Ho concluso, perciò, la lettura di questo romanzo profondamente amareggiato e deluso nelle mie aspettative: è ormai divenuto raro da parte di un autore replicare il successo di una propria opera con dei seguiti che si dimostrino all'altezza dei primi.
Tuttavia, 'Gli eredi della terra' pecca nella sua veste romanzata in modo proporzionale a quanto invece eccelle in veste di narrazione storica. Infatti, ciò che certamente non manca in questo libro è una ricostruzione dettagliata ed estremamente minuziosa del periodo storico medievale nel capoluogo catalano: le vicende di Hugo e dei vari personaggi che gli ruotano intorno si amalgamano ed intrecciano con gli eventi più importanti, politici e religiosi, che hanno caratterizzato quegli anni.

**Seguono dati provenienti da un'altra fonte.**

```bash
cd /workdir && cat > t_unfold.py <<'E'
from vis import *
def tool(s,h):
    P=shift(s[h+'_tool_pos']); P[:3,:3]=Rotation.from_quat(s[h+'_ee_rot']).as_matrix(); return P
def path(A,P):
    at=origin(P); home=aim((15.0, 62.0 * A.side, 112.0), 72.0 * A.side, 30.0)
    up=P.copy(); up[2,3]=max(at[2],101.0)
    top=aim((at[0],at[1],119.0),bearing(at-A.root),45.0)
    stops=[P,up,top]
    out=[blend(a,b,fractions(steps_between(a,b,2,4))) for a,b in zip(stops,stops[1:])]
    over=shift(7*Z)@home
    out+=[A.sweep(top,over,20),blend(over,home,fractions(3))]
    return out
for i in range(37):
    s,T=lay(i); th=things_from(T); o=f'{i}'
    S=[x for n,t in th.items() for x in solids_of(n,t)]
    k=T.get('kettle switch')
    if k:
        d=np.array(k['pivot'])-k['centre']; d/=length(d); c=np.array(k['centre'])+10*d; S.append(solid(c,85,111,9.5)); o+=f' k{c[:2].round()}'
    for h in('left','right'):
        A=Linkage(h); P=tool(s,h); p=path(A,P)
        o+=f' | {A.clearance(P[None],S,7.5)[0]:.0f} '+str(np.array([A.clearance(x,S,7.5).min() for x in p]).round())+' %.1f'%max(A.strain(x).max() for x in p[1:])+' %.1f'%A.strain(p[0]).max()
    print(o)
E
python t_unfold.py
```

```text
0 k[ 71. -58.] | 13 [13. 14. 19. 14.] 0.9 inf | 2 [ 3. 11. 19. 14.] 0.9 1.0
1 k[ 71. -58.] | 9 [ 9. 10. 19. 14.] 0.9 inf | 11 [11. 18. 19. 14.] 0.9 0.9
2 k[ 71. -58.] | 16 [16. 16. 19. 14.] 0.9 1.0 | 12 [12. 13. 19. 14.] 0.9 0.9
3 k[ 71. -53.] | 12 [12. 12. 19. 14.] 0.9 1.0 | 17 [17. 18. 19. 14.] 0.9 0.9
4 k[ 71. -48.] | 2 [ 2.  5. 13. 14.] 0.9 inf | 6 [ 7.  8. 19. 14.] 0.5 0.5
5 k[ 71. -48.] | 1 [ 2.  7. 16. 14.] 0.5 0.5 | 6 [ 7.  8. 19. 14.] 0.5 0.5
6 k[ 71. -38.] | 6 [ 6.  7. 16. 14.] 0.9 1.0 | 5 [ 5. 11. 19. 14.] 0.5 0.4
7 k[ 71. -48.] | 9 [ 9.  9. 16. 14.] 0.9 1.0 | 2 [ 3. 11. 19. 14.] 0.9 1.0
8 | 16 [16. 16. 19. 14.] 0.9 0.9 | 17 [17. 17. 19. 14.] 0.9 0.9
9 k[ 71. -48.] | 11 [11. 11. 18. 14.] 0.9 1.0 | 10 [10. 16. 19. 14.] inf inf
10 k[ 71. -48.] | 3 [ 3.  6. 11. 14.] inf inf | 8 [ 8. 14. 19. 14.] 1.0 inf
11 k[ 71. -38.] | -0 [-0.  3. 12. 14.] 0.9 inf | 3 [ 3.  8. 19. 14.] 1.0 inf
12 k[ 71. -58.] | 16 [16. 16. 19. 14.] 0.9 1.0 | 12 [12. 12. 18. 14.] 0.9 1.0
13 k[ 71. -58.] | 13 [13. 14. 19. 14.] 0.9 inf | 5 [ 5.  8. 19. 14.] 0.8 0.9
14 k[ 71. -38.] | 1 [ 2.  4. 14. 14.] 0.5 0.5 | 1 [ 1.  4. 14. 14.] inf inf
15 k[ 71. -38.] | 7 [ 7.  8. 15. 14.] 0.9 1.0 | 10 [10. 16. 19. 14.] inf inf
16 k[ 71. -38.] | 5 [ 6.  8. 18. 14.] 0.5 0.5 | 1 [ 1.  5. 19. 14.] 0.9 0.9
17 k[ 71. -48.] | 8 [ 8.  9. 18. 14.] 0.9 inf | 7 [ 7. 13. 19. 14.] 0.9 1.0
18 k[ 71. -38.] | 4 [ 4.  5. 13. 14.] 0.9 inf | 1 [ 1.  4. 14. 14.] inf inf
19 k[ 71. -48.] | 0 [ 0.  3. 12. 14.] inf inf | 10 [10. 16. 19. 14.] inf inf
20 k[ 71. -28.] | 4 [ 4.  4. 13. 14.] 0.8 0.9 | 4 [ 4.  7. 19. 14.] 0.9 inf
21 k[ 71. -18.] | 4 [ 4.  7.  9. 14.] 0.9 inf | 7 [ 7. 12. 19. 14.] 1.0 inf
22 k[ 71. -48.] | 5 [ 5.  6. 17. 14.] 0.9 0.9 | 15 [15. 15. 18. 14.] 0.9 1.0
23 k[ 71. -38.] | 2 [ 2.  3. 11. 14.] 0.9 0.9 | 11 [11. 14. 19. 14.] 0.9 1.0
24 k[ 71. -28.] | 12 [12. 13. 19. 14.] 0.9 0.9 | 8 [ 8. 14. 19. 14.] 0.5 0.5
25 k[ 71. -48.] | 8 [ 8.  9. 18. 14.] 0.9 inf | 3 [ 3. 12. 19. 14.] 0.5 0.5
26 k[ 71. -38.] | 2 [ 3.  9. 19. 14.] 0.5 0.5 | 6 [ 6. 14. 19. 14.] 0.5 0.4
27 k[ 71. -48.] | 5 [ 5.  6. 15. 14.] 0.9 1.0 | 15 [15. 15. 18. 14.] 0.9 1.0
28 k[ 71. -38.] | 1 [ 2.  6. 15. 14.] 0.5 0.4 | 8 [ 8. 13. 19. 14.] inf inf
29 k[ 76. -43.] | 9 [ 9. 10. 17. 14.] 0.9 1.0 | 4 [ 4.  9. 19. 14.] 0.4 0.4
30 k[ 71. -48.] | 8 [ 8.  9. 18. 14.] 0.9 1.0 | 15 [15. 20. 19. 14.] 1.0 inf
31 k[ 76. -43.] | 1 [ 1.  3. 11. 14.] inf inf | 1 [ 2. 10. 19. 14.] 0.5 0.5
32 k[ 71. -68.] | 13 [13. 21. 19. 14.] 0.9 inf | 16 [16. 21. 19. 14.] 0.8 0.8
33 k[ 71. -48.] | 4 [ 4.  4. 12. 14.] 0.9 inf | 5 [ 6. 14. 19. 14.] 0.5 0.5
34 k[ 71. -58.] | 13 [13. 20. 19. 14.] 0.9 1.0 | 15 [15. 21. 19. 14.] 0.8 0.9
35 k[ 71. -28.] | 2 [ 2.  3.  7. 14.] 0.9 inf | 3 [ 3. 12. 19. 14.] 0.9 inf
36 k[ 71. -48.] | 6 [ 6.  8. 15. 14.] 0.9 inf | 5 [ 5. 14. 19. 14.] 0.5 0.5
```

E soprattutto, pregio indiscusso dell'autore è la capacità di ricostruire su carta la città aragonese del XIV secolo con un dettaglio impressionante tanto che, se fosse possibile essere trasportati indietro nel tempo, quei luoghi, quelle strade, le antiche mura, gli orti, le bancarelle del mercato e finanche i rumori e gli odori di vino, spezie e mercanzie varie ci sembrerebbero familiari.